Former Chief Economic Advisor Arvind Subramanian has said that wrong numbers are being compared from IMF’s World Economic Outlook 2020 report. He said on a more appropriate metric India has not been surpassed and is unlikely to be surpassed in the future by Bangladesh.
He elaborated that GDP per capita is only an ‘estimate’ for one ‘indicator’ of the average standard of living in a country. Subramanian said that there are many other indicators that must be taken into account to grasp the bigger picture.
“The India-vs.-Bangladesh GDP per capita comparison (post IMF WEO) has sparked anxiety and acrimony. But wrong numbers being compared. NO, on more appropriate metric, India has not been surpassed and, according to IMF, unlikely to be in near future,” he said in a first of a series of tweets. He posted two graphs along with the tweet — one that shows the two countries’ GDP per capita growth in dollars from 1981-2025 based on the current market exchange rates and the one that shows the growth in the same period based on constant purchasing power parity exchange rates. Subramanian said that the former is the ‘less appropriate comparison’ and the latter a ‘more appropriate comparison’. The first graph shows India and Bangladesh at equal standing but the second one shows India ahead.

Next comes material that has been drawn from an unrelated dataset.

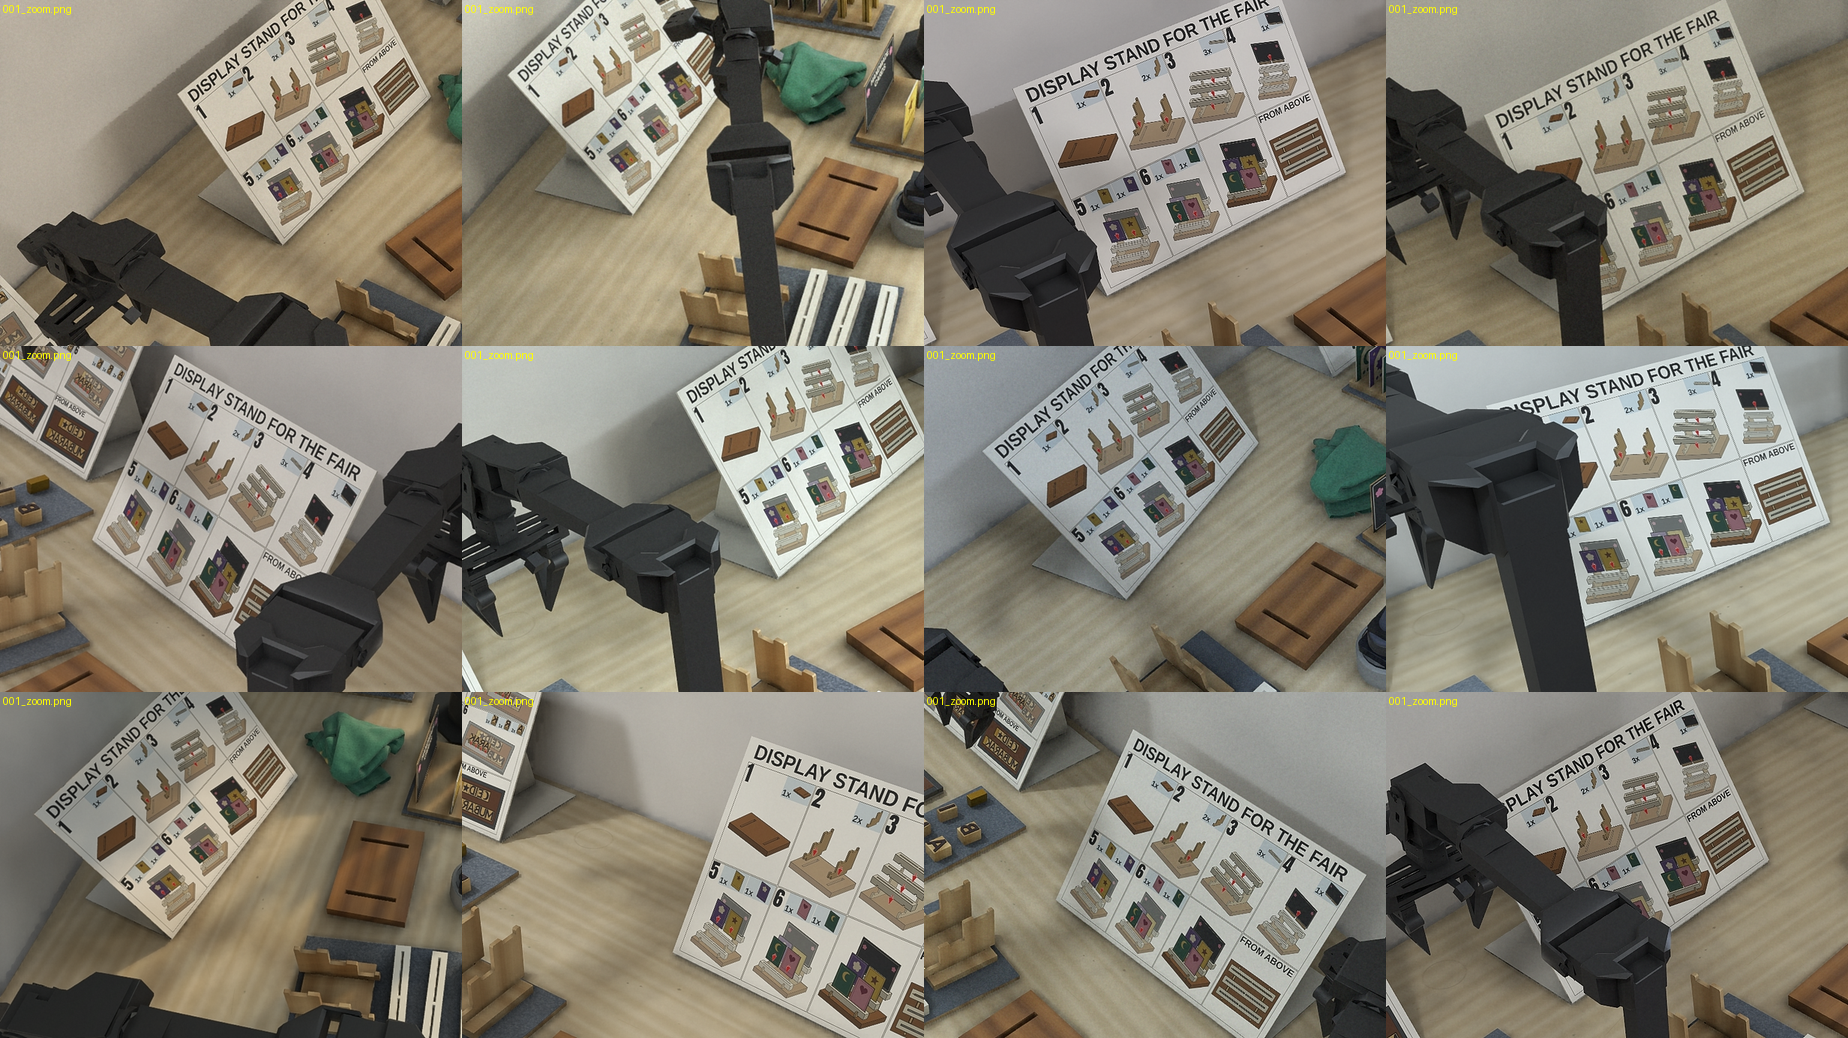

1/ The India-vs.-Bangladesh GDP per capita comparison (post @IMFNews WEO) has sparked anxiety & acrimony
But wrong numbers being compared
NO, on more appropriate metric, India has not been surpassed and, according to IMF, unlikely to be in near future pic.twitter.com/hdJskGbTBY
— Arvind Subramanian (@arvindsubraman) October 16, 2020
“GDP per capita is an ‘estimate’ for one ‘indicator’ of the average standard of living/welfare in a country. Note the 2 caveats, it is only one indicator, there are many others (eg. human development index) and even as that indicator, GDP can be measured in many ways. We need to measure ‘real’ GDP in local currency after taking out effects of inflation and then, convert all local currency estimates of real GDP into comparable dollars, Many ways of doing this (IMF has 3, World Bank has 4),” he tweeted in a thread.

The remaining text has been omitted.